When I first contemplated proposing the idea of a collection of essays on Arthur Conan Doyle to Cambridge Scholars Publishing, I was partly motivated by a question that had perplexed me for several years: Why has the second Holmes story, The Sign of Four, received scores of articles and discussions in monographs, whereas such stories as “The Golden Pince-Nez” and “The Copper Beeches” have received virtually none? The answer, I eventually realized, was no real mystery: The Sign of Four lends itself to an analysis from a postcolonial perspective, whereas the others cannot be so easily accommodated to readings from any of the currently dominant paradigms in English studies. Within any critical paradigm, the works that get the most attention tend to be those that most readily confirm the validity of the paradigm within which the critic is working. As I remarked in my book Arthur Conan Doyle’s Art of Fiction: A Revaluation, the current orthodoxy in Conan Doyle criticism is to tie him to a chair, shine a Foucauldian light on him, and beat a confession out of him, and then, like Jack Horner, exclaim, “What a good little critic am I!” In the essays in this collection, you will find no references to Foucault or to the colonized Other, or any demonstrations of how the Holmes stories reassured the predominantly middle-class readers of the Strand Magazine that, with Sherlock Holmes on the case, they had nothing to worry about.

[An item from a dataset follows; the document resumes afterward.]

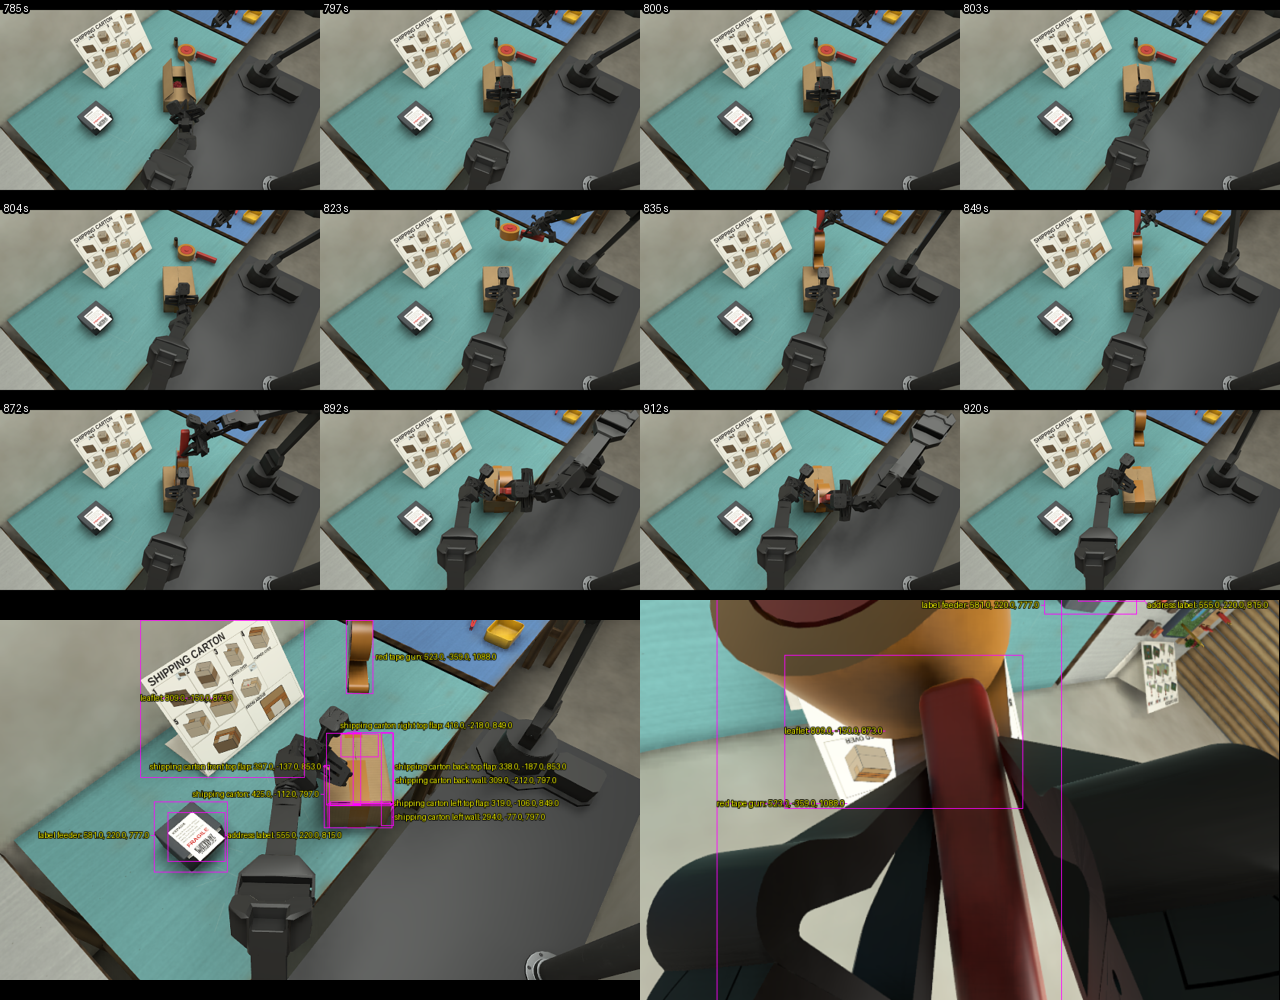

One of the things that readers of the collection will notice is that there is no single methodology or approach used by the diverse contributors. What does unite them is their commitment to looking at Conan Doyle in new ways and in paying attention to those aspects of his works that have been neglected or overlooked in recent criticism.

Re-examining Arthur Conan Doyle, as its title indicates, attempts to offer new directions in Conan Doyle criticism and scholarship. It is thus a reaction to the criticism that has dominated Conan Doyle studies over the last few decades. A survey of that criticism reveals that it has been focused to a large extent on the Holmes stories, and that it has been defined by a critical methodology that has come to be known as ‘symptomatic reading’. His works are given a ‘symptomatic’ reading in order to reveal what they symptomatically tell us about colonialism, history, class, gender, and attitudes to crime and criminals.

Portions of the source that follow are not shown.